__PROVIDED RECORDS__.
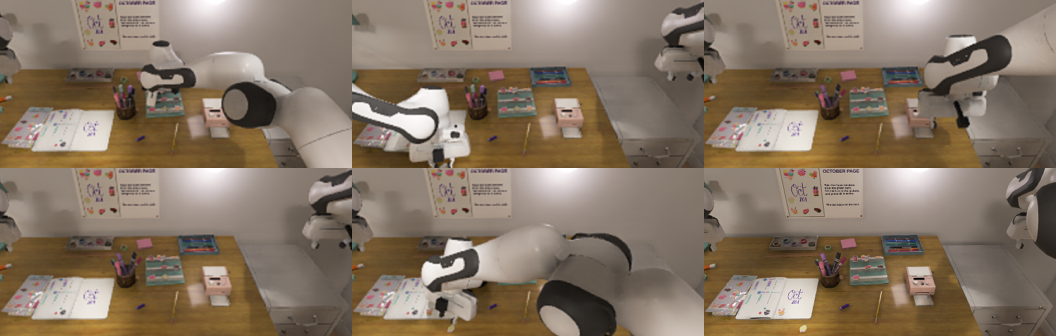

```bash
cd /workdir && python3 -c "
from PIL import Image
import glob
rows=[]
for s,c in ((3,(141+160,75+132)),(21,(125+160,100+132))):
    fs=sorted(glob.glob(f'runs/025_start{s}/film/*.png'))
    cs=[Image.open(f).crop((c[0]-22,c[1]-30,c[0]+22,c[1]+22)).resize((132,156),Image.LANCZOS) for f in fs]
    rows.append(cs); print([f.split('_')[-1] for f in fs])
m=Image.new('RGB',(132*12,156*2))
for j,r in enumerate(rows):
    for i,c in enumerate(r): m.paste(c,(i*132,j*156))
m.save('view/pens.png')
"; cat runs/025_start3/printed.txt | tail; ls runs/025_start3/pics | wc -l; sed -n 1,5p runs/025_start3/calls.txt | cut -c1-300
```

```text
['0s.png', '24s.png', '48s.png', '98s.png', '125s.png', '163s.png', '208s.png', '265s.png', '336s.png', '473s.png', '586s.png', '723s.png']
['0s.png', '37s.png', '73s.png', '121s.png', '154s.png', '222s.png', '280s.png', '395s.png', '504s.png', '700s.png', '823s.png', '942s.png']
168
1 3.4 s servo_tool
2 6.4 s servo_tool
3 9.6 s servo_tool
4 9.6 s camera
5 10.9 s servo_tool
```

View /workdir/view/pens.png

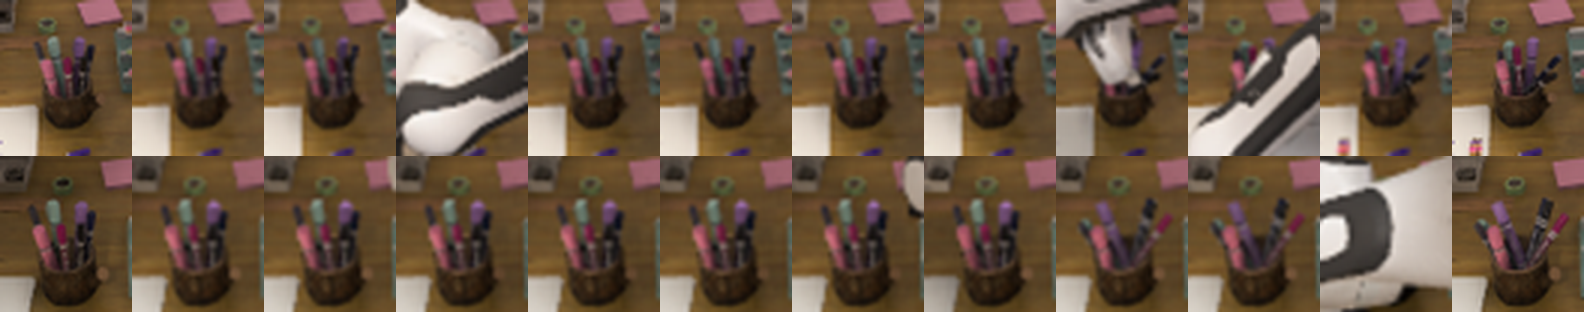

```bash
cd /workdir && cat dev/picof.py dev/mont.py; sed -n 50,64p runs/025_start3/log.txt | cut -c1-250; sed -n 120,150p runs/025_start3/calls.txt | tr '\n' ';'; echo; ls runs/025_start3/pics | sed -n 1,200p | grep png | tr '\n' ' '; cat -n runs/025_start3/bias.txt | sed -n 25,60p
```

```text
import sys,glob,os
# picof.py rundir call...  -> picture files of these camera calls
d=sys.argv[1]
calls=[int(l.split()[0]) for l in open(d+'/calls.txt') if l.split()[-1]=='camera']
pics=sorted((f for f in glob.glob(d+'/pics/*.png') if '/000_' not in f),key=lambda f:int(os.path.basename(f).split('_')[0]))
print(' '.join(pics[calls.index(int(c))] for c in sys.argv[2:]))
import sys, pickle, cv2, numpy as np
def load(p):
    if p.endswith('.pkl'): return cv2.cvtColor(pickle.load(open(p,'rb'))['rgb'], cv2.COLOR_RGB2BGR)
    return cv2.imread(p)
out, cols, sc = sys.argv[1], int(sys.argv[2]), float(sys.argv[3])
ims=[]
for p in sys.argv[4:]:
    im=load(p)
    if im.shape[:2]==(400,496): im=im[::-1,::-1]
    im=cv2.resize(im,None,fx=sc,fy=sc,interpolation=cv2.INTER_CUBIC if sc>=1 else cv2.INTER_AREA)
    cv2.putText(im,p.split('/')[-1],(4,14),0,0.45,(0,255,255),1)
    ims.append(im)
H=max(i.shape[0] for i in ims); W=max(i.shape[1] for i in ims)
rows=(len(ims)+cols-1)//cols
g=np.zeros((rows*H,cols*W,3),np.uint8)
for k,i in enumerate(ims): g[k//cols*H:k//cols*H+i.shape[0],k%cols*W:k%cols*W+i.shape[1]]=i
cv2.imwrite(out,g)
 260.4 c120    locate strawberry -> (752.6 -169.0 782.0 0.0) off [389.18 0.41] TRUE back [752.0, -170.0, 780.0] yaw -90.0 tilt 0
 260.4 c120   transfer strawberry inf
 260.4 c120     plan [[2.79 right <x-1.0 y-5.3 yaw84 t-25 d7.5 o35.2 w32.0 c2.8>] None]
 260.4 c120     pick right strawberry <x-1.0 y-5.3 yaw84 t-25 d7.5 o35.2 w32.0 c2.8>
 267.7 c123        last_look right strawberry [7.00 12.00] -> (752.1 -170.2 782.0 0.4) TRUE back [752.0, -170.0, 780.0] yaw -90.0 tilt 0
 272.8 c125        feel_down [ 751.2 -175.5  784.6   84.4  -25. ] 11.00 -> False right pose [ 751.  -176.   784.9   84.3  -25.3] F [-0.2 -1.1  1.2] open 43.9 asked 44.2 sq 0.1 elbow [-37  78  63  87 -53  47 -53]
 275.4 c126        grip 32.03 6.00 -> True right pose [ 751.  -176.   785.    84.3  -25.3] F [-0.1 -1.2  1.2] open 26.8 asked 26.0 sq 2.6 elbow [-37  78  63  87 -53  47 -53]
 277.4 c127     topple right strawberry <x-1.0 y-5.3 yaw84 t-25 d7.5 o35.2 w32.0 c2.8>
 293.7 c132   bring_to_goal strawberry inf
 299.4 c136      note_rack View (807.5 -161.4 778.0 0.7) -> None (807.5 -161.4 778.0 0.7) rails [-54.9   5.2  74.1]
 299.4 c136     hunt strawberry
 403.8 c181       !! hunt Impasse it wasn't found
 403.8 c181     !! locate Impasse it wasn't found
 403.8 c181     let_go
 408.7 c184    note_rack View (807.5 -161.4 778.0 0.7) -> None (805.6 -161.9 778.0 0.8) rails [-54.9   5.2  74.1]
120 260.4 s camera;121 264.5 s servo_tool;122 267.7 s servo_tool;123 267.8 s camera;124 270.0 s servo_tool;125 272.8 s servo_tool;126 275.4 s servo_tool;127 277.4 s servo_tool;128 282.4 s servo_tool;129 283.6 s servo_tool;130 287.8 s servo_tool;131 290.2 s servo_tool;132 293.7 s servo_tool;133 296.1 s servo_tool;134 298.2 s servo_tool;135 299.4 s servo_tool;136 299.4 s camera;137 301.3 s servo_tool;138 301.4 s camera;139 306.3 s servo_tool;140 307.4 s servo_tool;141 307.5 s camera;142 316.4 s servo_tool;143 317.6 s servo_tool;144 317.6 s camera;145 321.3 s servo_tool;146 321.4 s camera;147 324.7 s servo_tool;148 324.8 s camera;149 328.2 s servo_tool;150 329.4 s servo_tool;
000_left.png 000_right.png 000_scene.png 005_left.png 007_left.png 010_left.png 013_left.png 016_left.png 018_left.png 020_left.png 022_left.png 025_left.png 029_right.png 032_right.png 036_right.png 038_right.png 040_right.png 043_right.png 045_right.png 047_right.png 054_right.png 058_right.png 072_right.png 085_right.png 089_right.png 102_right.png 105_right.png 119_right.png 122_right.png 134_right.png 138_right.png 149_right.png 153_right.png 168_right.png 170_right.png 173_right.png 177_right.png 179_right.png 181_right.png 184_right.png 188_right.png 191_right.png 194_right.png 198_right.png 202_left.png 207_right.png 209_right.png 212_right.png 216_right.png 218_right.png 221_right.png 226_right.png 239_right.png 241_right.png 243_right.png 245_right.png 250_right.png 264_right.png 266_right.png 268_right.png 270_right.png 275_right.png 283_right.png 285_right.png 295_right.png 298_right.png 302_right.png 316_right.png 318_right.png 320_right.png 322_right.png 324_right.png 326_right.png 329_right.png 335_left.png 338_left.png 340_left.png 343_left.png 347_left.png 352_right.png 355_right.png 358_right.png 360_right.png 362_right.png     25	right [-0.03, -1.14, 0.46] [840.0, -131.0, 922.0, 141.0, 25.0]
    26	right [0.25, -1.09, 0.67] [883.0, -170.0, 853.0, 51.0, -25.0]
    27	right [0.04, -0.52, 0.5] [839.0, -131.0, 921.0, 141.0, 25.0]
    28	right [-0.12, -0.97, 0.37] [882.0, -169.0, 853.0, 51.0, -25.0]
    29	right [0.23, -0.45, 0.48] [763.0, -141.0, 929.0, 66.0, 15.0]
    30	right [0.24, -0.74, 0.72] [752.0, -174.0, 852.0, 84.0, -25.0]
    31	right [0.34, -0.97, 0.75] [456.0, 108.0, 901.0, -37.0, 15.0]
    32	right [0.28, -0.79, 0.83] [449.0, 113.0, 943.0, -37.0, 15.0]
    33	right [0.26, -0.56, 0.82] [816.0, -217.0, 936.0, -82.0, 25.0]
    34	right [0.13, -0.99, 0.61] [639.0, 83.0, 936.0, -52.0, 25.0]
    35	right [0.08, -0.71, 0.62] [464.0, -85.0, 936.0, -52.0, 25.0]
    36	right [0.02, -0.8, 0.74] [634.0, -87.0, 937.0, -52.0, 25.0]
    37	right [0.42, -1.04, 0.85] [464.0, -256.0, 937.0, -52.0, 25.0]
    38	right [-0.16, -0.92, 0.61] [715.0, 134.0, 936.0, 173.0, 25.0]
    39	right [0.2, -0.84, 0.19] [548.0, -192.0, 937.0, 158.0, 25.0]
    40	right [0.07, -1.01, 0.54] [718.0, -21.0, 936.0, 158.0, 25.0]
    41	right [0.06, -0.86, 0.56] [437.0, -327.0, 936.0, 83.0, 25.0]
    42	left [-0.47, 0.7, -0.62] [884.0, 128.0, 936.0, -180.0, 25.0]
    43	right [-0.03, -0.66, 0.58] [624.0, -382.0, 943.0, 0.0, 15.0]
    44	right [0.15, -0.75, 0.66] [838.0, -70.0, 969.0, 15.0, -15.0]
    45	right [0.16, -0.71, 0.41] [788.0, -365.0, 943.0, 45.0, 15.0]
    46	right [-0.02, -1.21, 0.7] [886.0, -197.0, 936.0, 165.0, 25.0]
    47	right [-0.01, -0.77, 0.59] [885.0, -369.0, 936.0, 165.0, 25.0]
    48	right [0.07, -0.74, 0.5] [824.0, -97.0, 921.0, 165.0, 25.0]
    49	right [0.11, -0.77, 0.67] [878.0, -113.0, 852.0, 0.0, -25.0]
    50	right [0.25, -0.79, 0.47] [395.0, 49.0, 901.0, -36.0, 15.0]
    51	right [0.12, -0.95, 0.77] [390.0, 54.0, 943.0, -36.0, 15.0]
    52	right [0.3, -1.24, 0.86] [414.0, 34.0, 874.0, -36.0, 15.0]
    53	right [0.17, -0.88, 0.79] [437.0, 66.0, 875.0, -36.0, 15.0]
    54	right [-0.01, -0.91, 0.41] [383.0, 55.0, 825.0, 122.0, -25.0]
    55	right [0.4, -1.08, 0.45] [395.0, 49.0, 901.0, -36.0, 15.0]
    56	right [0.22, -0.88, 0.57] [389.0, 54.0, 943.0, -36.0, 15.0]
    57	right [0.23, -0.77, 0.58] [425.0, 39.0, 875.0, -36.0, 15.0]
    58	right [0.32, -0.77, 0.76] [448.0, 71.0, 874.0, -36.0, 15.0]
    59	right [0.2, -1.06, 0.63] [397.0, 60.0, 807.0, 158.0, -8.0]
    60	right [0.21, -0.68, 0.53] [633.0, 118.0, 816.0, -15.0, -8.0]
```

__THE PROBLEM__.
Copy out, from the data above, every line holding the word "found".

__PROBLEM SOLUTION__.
 403.8 c181       !! hunt Impasse it wasn't found
 403.8 c181     !! locate Impasse it wasn't found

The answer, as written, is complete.